А Солженицын считает, что судить о народе должно именно по свойствам тех человеков, из которых народ составляется. <...> ...Народ предстаёт у Солженицына какою-то полуязыческой массой, не вполне сознающей свою веру. Вот праведница Матрёна, без которой и “вся земля наша” не выстоит. А её вера какова? Весьма неопределённа она. В чём же праведность Матрёны? В нестяжательности. Может, жила просто по душе, проявляя природную её христианскую суть? А может, не так и важно, есть вера, нет ли — был бы человек хороший и жил бы не по лжи? Нет, сам Солженицын такому пониманию противится. <...>
Солженицын приводит к осознанию необходимости религиозного осмысления бытия — всё иное лишь уводит в сторону от истины. Жестоким опытом он обретает эту истину, о которой сказано ещё в Писании и о которой всегда предупреждали Святые Отцы в поучениях, в молитвах. Но истину всегда вернее укрепить собственным опытом. Постижение такой истины становится бесценным результатом (но не материальным, о котором прежде шла речь), который был обретён художником. Обретён тяжкой ценою.
“Вот почему я оборачиваюсь к годам своего заключения и говорю, подчас удивляя окружающих:
— Благословение тебе, тюрьма!”
Но поразительно дальше: “А из могил мне отвечают: — Хорошо тебе говорить, когда ты жив остался!”
Взгляд на мир становится многомерным.
Даже если бы от всего написанного Солженицыным уцелело одно лишь это место, как осколок громадной фрески, и тогда можно было утверждать: это создание мощного таланта.

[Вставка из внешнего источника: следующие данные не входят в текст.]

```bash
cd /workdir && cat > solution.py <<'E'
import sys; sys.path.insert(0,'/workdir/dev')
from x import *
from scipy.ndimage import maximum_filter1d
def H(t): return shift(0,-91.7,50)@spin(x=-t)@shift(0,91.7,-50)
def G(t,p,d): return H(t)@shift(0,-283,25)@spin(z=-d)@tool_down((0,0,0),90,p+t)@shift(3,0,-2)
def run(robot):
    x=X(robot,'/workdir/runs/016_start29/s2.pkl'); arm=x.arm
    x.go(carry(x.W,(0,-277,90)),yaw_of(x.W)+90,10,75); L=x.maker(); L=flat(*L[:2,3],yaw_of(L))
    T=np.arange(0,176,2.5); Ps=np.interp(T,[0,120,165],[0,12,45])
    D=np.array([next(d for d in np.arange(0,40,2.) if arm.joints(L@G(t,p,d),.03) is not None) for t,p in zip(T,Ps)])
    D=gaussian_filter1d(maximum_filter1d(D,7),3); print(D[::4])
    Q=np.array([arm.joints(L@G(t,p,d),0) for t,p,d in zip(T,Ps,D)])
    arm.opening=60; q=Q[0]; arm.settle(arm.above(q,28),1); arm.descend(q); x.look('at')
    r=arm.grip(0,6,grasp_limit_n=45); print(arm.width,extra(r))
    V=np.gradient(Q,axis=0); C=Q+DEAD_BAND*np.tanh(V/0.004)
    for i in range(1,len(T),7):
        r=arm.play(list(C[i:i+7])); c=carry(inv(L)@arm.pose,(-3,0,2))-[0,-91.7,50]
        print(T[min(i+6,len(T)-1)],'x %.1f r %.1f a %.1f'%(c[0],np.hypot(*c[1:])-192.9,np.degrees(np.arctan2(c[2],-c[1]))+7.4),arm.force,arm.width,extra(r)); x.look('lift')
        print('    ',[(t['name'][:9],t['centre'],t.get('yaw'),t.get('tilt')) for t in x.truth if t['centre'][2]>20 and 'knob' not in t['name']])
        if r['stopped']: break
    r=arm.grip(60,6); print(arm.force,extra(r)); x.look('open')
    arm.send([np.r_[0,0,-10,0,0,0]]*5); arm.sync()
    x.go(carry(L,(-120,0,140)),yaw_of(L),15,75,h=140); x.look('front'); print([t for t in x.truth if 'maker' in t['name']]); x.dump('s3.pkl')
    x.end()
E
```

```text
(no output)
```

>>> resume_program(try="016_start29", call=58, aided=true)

Здесь возникает противоречие; и как у Твардовского: “Я знаю, никакой моей вины... но всё же, всё же, всё же!” Разрешить противоречие можно, лишь если время переходит для человека в вечность. Иначе всё бессмысленно. И благословение тюрьме обернётся насмешкой над погибшими. Потребность в бессмертии возникла вовсе не от жажды ненасытных людей в погоне за наслаждениями, как полагал не знавший христианских истин Эпикур. Она рождается жаждою обрести смысл в бытии, выходящем за рамки материального мира».